A key contribution that advanced static analysis tools like CodeSonar provide to safety-critical software development is the ability to find defects that have slipped through the traditional development techniques. As evidenced by high-profile cases in the automotive industry, safety issues that make it to market and on the road are expensive to fix, by orders of magnitude more than issues found during development. Static analysis can detect these critical defects early — even early enough to be caught during coding. Classes of defects that can be missed during development, even when using MISRA coding guidelines and good engineering practices, include the following.

  • Concurrency defects often occur randomly and only after a system has been integrated completely on the final hardware platform. CodeSonar can reason about multithreaded/multitasking code behavior and detect dead locks and race conditions and other types of concurrency errors, during development.
  • Security vulnerabilities are software defects that can be exploited to interfere with a system’s behavior or expose critical data. Security is often overlooked in systems where safety is paramount. Using advanced static analysis techniques in CodeSonar, however, you can detect security vulnerabilities that arise from malformed or tainted data outside expected values.
  • Assuming that system input data is well-formed is foolhardy in today’s hostile operating environment. Detecting these types of security issues is very difficult when data is passed across many functions. Tainted data analysis helps to trace input data in the system to its use in the application and warn of any potential security vulnerabilities that arise. This advanced automated analysis can provide the full control and data path for tainted data, which allows for rapid remediation.
  • Complex inter-procedural defects are difficult to detect, especially with unit and subsystem testing. CodeSonar does advanced inter-function (procedure) analysis of control and data flow of the entire scope of the program. Deep analysis decreases the rate of false positives (errors that are false) but also increases the rate of true positives (errors that are verified true). CodeSonar’s analysis extends into executables, object files, and libraries.
  • A unique capability of CodeSonar is binary analysis, which provides insight and error-detection of compiled code as object files, libraries, and even executables. Automated binary analysis performs the same detailed analysis on binary code as it does on source, including system and third-party libraries that are provided without source code.
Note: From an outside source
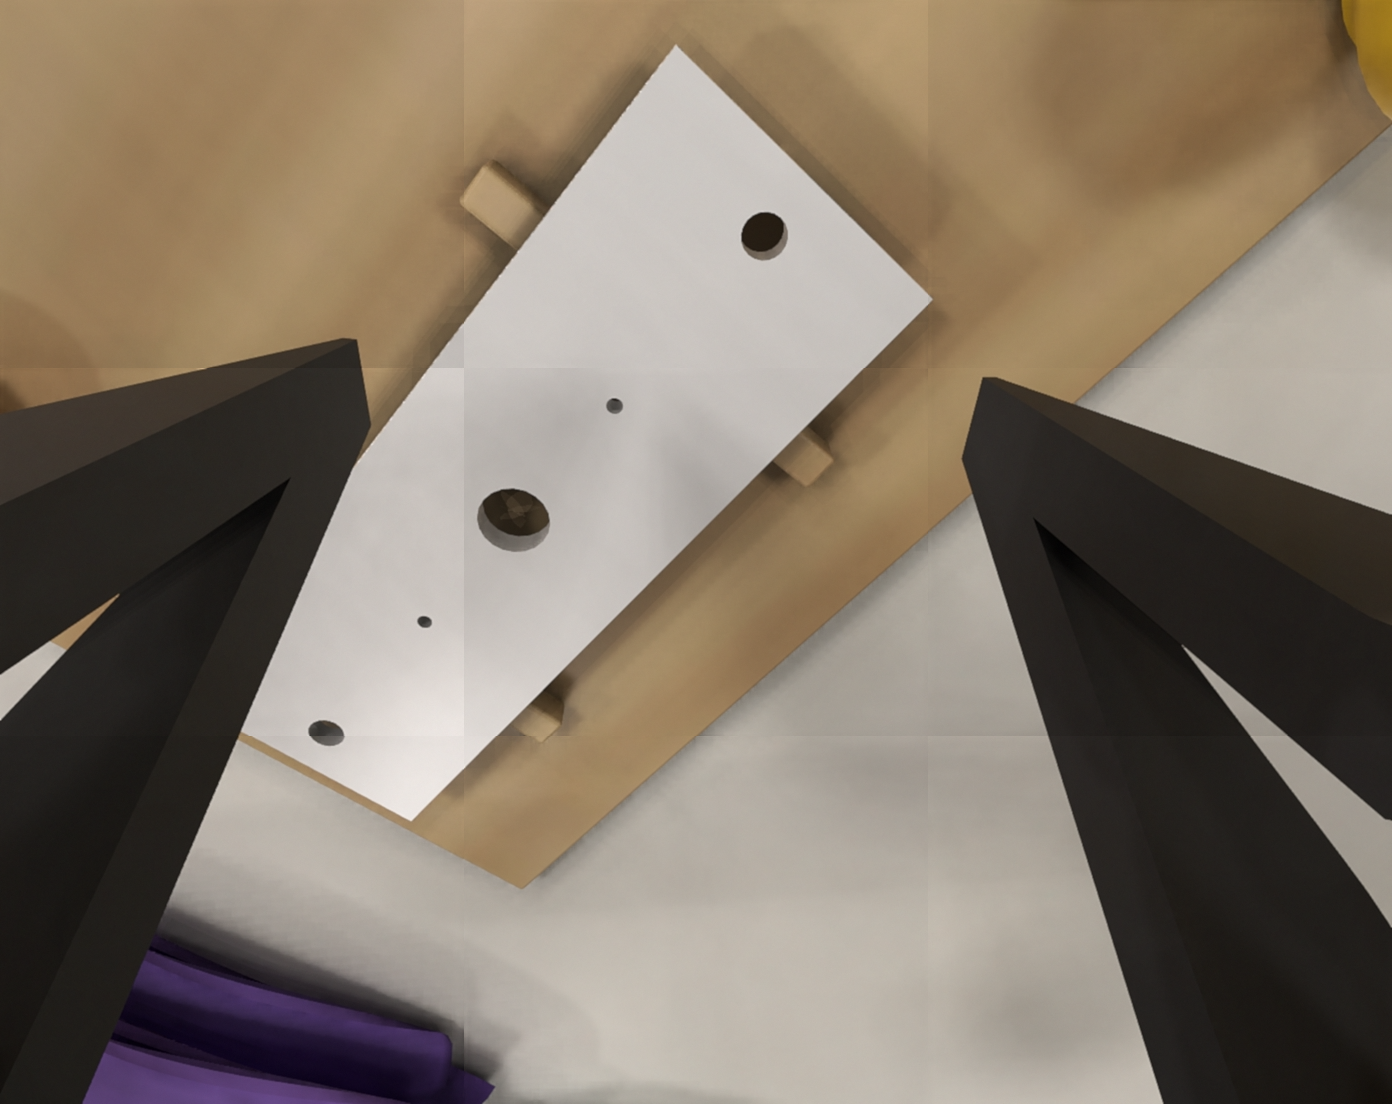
Developers can ensure that all code, including binary and source, is up to the quality standard required for the project. 

Accelerating Time-to-Certification

Defect and vulnerability reduction in early stages of development is the obvious contribution that automated static analysis brings to time-reduction and risk-remediation. The costs savings in finding critical defects right away, as opposed to finding and fixing these bugs in system integration or worse, when products are in service, is signficant.

CodeSonar also provides automated documentation to support testing and quality/robustness evidence. Much of the manpower used in safety certifications is documentation and producing evidence. Static analysis automation reduces this burden significantly. As a TUV SUD certified ISO 26262 tool, CodeSonar provides assurance to developers that it can be integrated into a safety-critical development project without further certification requirements.


CONCLUSION:

The tools needed to support successful safety-critical projects require more than simple source analysis and MISRA rule checking. Enterprise-level development projects require sophisticated tools that support and enhance the development lifecycle, and integrate with other development automation tools. The ability to go beyond MISRA enforcement and prevent critical defects and vulnerabilities from leaking through the development process pays big dividends in cost and risk reduction.